Polymorphic Memory Resources in C++
In a Nutshell
It is a best practice to reserve memory beforehand for all the STL containers so that their expansion is accounted for. However, sometimes it is extra effort to compute how much a resouce will take up in memory at a certain point. Either because we do not know or, in many cases, because we will have to process the whole data just to know how much we have then reserve memory for it and read it twice, this time to commit changes.
For many cases, the best solution is to define a plateau for the memory pool we are using and account for failures if we surpass the estimated amout, either by adjusting it via benchmarking or puting a limit on how much data is to be processed in the first place.
In C++ we have what we call pmr versions of the standard STL containers. They are a handy syntactic sugar to use std::pmr::polymorphic_allocator as an allocator for the containers.
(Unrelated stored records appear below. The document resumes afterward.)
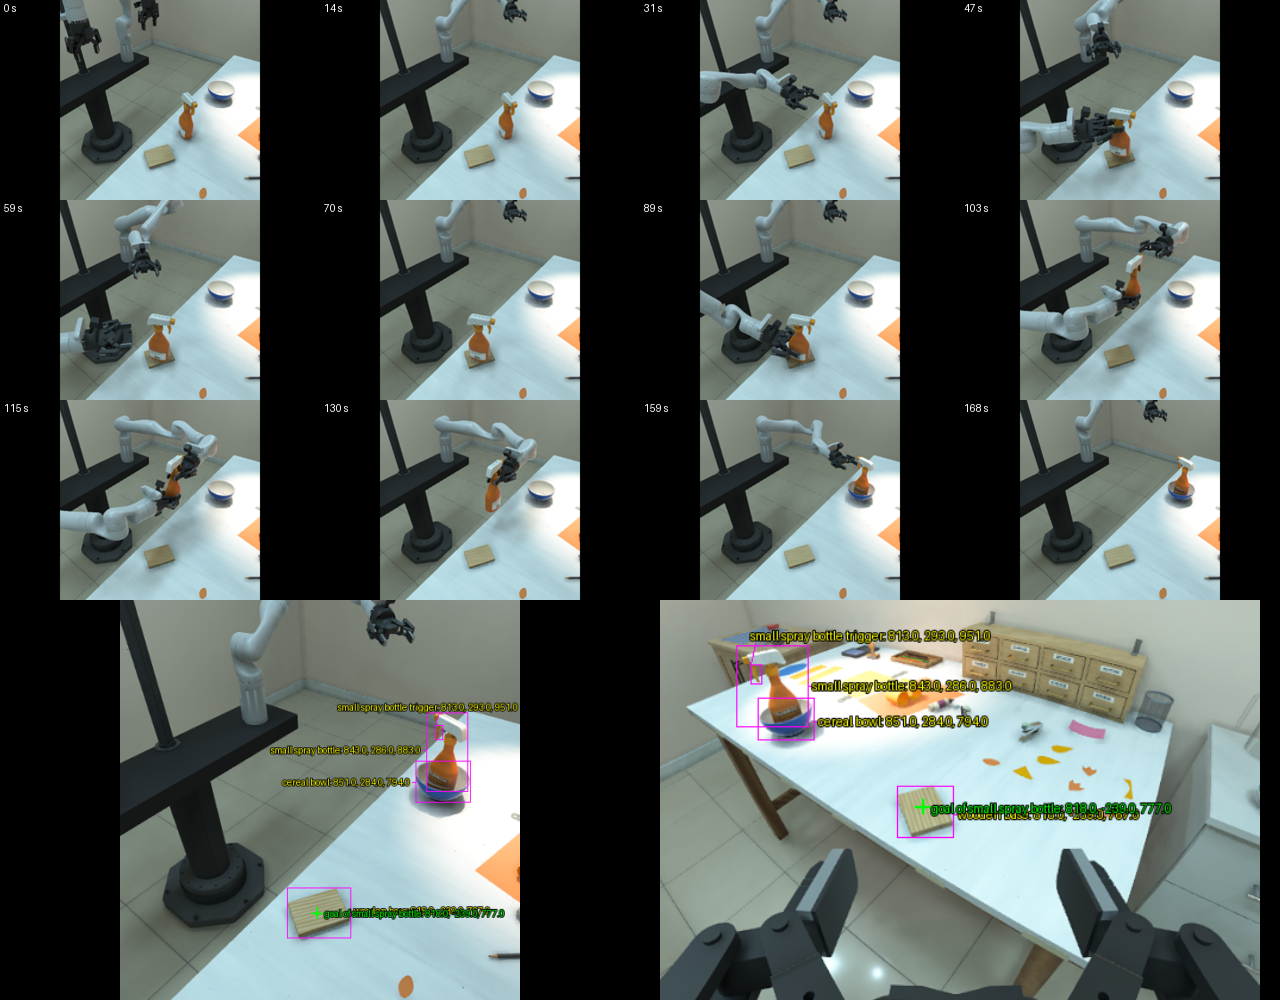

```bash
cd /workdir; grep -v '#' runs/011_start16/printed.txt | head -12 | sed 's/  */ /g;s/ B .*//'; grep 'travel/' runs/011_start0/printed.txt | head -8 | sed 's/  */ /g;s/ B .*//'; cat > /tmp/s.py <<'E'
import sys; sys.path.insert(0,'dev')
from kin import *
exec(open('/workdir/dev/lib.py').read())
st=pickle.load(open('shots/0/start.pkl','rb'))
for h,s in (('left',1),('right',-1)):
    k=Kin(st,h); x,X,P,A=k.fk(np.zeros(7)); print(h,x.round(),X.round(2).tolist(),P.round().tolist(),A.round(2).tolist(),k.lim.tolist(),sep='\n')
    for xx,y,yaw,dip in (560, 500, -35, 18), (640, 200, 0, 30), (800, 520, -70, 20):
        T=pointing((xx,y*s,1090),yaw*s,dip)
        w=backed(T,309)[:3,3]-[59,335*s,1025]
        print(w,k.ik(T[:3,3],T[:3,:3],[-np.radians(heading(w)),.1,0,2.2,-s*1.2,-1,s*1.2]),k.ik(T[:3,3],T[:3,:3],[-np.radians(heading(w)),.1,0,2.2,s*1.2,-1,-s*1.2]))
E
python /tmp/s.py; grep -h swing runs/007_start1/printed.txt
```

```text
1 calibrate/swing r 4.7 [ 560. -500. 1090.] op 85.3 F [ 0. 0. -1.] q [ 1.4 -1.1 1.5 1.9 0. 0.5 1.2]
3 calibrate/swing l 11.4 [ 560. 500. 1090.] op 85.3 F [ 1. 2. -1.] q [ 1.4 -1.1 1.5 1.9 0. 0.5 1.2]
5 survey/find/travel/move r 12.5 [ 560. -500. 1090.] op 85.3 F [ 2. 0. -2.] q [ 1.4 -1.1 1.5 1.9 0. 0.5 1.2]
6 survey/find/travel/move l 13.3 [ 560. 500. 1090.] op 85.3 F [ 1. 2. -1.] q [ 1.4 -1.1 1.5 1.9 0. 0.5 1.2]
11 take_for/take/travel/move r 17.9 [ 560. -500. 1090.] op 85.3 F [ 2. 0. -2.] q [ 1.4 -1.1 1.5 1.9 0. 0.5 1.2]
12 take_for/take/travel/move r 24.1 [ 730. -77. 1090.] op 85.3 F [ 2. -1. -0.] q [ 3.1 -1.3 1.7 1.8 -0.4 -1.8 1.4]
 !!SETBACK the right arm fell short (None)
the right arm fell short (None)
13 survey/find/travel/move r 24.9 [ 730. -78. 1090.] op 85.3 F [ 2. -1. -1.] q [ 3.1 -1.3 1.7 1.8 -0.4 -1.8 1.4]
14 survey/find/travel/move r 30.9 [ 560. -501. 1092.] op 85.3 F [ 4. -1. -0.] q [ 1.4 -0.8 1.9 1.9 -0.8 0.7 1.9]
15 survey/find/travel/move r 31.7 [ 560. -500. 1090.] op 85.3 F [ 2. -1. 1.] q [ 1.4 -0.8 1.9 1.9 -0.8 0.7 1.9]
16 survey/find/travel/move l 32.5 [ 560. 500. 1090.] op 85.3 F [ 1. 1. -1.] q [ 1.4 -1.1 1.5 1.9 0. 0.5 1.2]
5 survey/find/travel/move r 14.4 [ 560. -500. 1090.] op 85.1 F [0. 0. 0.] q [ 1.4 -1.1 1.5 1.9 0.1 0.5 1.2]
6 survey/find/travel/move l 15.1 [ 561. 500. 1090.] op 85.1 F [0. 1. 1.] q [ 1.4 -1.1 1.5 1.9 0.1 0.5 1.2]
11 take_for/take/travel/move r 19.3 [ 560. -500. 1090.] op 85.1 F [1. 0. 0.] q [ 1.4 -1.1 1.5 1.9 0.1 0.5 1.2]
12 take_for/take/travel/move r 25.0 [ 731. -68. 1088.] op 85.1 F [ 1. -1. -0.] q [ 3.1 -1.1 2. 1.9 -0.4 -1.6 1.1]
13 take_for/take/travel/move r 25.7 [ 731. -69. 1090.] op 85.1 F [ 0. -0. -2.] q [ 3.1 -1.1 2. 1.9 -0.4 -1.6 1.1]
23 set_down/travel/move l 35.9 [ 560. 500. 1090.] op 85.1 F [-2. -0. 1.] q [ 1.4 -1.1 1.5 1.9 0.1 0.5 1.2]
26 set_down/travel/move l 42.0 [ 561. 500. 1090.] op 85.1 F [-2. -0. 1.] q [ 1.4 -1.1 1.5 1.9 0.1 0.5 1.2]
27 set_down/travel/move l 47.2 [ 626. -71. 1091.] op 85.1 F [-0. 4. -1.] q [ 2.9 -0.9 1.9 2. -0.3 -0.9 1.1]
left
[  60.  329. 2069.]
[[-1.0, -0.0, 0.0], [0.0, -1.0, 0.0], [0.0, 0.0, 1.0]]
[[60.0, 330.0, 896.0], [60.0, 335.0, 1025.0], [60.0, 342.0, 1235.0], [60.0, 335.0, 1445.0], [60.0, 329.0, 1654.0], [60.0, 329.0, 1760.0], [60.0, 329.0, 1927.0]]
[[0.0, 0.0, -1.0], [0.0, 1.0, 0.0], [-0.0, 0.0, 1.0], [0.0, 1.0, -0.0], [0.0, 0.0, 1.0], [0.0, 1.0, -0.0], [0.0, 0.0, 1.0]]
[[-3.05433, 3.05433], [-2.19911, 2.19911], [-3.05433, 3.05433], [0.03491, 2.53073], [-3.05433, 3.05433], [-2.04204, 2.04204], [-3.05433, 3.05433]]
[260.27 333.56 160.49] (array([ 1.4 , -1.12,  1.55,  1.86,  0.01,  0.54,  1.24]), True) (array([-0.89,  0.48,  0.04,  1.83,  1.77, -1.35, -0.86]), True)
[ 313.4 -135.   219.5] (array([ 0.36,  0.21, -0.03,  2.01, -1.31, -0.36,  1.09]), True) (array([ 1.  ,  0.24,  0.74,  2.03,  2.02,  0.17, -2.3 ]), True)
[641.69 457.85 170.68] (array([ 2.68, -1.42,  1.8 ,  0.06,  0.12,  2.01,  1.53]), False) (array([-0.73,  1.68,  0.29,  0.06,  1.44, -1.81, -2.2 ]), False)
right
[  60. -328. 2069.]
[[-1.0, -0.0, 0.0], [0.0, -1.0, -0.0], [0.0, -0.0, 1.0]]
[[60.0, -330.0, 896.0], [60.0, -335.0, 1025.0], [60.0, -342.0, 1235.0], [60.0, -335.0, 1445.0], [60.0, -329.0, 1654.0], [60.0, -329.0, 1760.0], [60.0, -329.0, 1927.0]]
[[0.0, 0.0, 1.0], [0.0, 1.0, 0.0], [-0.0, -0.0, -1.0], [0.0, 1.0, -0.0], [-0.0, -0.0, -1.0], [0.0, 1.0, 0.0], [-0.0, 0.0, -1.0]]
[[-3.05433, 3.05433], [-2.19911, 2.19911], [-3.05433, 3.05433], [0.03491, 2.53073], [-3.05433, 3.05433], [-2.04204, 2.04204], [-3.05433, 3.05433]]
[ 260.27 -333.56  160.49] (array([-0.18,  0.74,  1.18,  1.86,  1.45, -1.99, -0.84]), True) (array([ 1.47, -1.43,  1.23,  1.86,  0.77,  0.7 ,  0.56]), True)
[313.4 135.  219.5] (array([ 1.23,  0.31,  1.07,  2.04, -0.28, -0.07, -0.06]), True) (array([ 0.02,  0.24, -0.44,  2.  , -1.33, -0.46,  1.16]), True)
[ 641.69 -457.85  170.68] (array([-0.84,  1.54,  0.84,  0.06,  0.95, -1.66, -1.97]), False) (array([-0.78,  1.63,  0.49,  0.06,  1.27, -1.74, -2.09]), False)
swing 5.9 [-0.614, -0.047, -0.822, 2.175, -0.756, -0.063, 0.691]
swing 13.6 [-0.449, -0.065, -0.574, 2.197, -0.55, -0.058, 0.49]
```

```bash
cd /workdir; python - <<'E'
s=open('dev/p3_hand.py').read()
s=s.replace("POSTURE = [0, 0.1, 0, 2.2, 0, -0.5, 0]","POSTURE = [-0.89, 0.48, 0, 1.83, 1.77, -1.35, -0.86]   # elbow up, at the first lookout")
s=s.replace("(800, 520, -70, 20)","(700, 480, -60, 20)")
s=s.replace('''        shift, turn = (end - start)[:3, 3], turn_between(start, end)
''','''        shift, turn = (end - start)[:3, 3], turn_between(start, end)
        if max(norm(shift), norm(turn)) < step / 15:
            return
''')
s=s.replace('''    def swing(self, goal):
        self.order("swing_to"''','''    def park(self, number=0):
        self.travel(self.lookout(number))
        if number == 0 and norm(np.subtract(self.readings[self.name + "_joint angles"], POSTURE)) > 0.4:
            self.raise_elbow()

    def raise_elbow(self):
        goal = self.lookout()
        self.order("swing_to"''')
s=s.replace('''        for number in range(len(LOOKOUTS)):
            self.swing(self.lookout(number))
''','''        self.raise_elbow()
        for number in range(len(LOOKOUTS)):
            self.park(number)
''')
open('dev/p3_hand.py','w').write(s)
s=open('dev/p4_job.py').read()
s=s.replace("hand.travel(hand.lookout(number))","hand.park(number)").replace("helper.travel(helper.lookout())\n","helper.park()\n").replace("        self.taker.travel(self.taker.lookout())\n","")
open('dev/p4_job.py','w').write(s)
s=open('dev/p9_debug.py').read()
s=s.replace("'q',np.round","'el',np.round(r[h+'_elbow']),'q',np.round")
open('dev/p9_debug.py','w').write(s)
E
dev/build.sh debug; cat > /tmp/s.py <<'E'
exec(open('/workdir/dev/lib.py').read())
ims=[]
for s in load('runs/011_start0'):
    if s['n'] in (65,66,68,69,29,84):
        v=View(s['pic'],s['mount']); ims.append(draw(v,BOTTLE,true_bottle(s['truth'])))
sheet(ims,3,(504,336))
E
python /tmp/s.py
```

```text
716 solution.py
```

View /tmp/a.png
Which defines the buffer where we store the objects with the intention of localising the memory used by the containers instead of having it spread aroung all over the place.
Use case
If we are reading from a stream and we do not know the amount of the data, it is better to avoid buffer overflows or running out of system memory, and instead use monotonic buffer with a prefixed buffer size depending on the task.
In case we wanted the buffer to grow when exceeded, we should omit std::pmr::null_memory_resource().
const std::size_t buffer_size = 16384; // 16 KB
auto buffer = std::make_unique<std::byte[]>(buffer_size);
std::pmr::monotonic_buffer_resource mbr{buffer.get(), buffer_size, std::pmr::null_memory_resource()};
std::pmr::polymorphic_allocator<std::uint32_t> pa{&mbr};
std::vector<std::uint32_t> stream(pa);
try {
// process data into the stream
} catch (std::bad_alloc e) {
// no need for cleanup since the buffer owns the memory
}
Conclusion
Knowing how much memory we have allocated is always a good idea, setting an upper-bound on how much memory we would ever have is a great idea, especially in embedded systems and microservices where resources are limited.